Tuesday June 16, 2015
Tags for: Cleveland Museum of Art Trustee Honors LeBron James’ Return with Gift
  • Press Release

Cleveland Museum of Art Trustee Honors LeBron James’ Return with Gift

exterior of the CMA building

Agnes Gund donates “Basketball Drawing” by David Hammons

 

CLEVELAND (June 16, 2015) – Art and sports come together in a unique gift to the Cleveland Museum of Art from one of its trustees.

The museum announced today that trustee Agnes Gund, one of the most prominent advocates for the transformative potential of art, recently donated an untitled Basketball Drawing from 2002 by leading African American artist David Hammons. Her timely gift is in honor of LeBron James, who returned to his native Northeast Ohio last summer to lead the Cleveland Cavaliers to the NBA Finals.

The Basketball Drawings belong to an ongoing series of works on paper by Hammons that speak to the artist’s concerns with social issues and examine art historical and more formal traditions. In each instance, the drawing is made by repeatedly bouncing a basketball coated in graphite upon the surface of the paper, leaving a mark which acts as a trace of Hammons’s performative action. The untitled work from 2002 is a large, framed drawing with a shifting atmospheric surface; sections of the work are dark and others almost white, as if Hammons used the rather clumsy basketball with the precision of a finely sharpened pencil. By propping up the drawing with a water bottle wedged between the back of the frame and the wall, Hammons subtly connects the entire work to the reality of everyday life and consumerism.

“This work critically considers what it means to be African American - or any minority in modern society,” said William M. Griswold, director of the Cleveland Museum of Art. “I am extremely thankful to Aggie for her brilliant idea of giving this major work to Cleveland. Not only will it celebrate the return of LeBron James but, in a more general way, it will celebrate the city’s renaissance and future.” 

“Aggie’s gift not only celebrates a great sportsman,” said Reto Thüring, Associate Curator of Contemporary Art, “it also adds a work to the museum’s collection by one of the most important and compelling artists of our time. This is a truly transformative gift that emphasizes the CMA’s commitment to show and collect the most relevant art of our times.”

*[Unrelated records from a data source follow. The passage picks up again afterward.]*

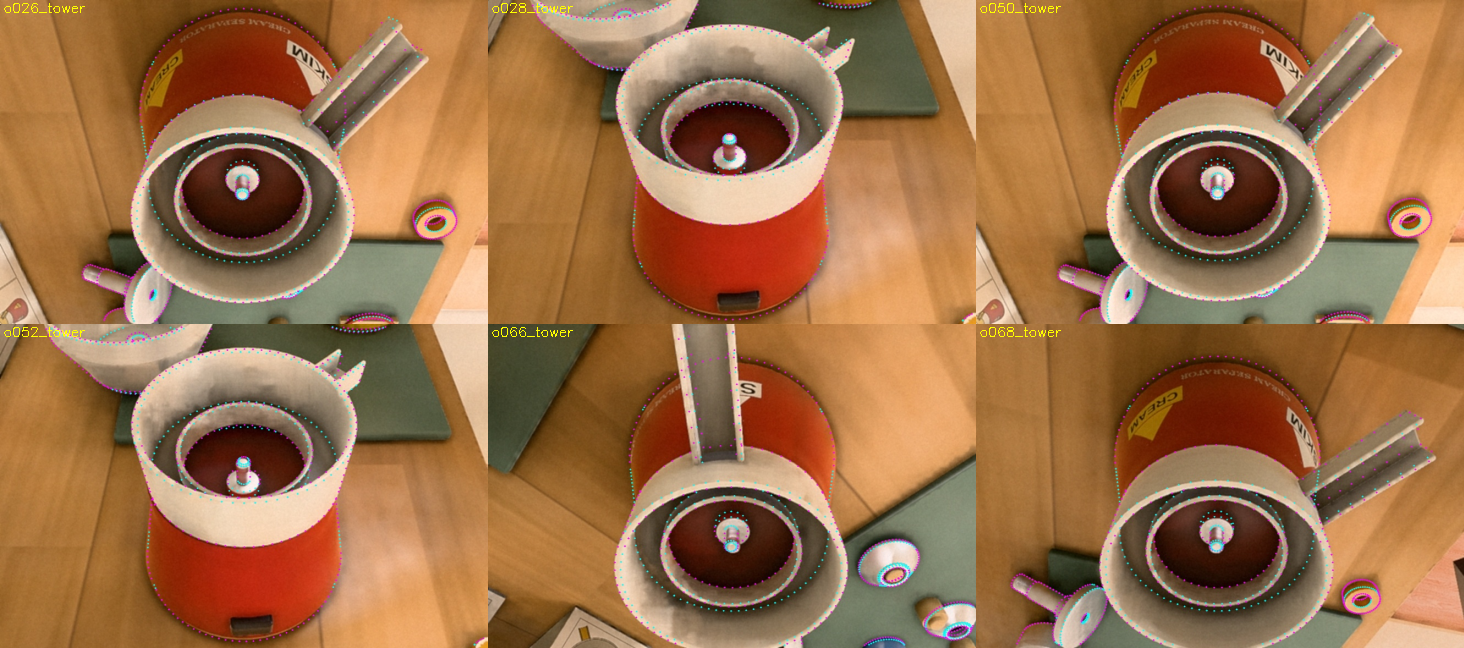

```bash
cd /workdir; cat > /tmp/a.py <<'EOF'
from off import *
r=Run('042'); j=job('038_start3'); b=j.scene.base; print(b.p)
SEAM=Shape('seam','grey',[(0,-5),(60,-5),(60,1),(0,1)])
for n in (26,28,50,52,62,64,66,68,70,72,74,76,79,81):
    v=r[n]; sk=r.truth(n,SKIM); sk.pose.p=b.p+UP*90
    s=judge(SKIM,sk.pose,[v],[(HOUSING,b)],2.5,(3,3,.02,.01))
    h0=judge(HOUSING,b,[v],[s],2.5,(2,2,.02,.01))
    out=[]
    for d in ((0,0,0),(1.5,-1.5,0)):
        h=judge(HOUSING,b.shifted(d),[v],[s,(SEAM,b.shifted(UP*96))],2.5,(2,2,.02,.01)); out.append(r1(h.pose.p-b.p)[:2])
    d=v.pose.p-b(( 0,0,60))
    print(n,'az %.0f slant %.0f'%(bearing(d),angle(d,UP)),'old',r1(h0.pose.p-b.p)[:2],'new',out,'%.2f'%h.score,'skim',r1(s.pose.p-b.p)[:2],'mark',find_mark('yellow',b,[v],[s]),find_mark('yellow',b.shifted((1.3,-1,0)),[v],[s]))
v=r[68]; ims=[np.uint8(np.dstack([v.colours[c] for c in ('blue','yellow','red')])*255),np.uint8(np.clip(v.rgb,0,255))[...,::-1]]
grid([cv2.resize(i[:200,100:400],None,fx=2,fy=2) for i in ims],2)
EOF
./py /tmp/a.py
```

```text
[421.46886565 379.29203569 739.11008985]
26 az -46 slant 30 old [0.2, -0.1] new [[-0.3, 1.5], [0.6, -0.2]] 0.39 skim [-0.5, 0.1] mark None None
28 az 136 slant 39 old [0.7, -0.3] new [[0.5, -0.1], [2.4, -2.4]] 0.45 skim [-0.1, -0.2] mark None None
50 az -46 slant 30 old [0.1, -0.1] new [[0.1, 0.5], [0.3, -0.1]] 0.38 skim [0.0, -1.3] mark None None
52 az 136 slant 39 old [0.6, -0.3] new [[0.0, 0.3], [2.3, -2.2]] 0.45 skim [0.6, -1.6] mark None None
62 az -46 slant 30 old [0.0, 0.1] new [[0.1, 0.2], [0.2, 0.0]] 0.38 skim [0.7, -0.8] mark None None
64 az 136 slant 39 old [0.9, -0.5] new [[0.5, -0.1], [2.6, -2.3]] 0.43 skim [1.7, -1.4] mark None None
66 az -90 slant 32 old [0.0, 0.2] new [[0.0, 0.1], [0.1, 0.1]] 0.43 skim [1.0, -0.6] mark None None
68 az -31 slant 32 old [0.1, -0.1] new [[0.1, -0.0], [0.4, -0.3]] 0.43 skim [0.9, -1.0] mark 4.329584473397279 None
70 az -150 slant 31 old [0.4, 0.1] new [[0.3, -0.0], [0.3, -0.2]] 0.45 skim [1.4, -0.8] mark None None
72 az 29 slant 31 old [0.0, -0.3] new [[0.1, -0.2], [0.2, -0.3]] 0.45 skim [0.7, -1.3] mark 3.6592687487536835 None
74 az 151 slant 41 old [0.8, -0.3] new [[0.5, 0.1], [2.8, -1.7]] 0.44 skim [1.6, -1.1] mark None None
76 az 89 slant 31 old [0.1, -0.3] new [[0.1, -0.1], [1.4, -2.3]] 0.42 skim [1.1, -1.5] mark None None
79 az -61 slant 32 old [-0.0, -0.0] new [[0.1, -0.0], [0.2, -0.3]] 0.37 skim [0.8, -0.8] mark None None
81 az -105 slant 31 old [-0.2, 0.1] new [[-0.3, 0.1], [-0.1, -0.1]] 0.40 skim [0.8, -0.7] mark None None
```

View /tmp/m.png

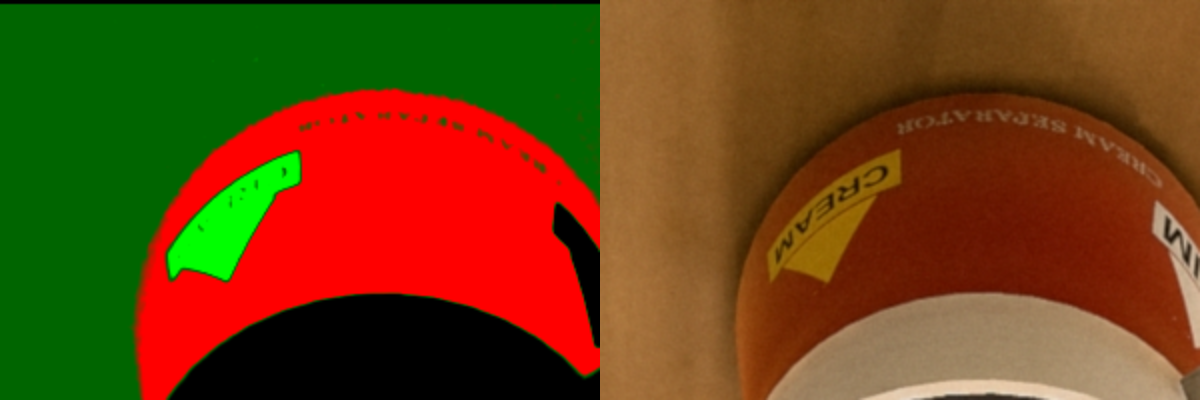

A philanthropist and collector of modern and contemporary art, Agnes Gund is president emerita of the Museum of Modern Art in New York and chair of its International Council. In addition to serving on the museum’s board, she is chair of MoMA PS1, founder and chair of both Studio in a School and the Center for Curatorial Leadership, and currently serves on the boards of Chess in the Schools, the Foundation for Contemporary Arts, the Foundation for Art and Preservation in Embassies and Socrates Sculpture Park, among others.

“This unique work by David Hammons provides an opportunity for the Cleveland Museum of Art to reach an audience that would normally not find its way to the museum,” said Gund. “Moreover, the fact that it is as much a drawing as it is an installation translates a traditional medium into the language of modern life.” 

David Hammons has worked in a variety of media including performance, installation, sculpture and printmaking since he began his career in the 1970s in Los Angeles. Rooted in the African American experience, he creates works out of the debris of urban life using poignant sarcasm and clever puns to force viewers to confront cultural stereotypes and racial issues. Since the 1970s, he has consistently employed unconventional and symbolically loaded materials such as clippings of hair from barber shops, fried chicken, bottles of cheap wine, spades, dirt, and paper bags, among other things. Despite his international success, Hammons has remained an elusive figure who never really wanted to be part of an art world that admires him.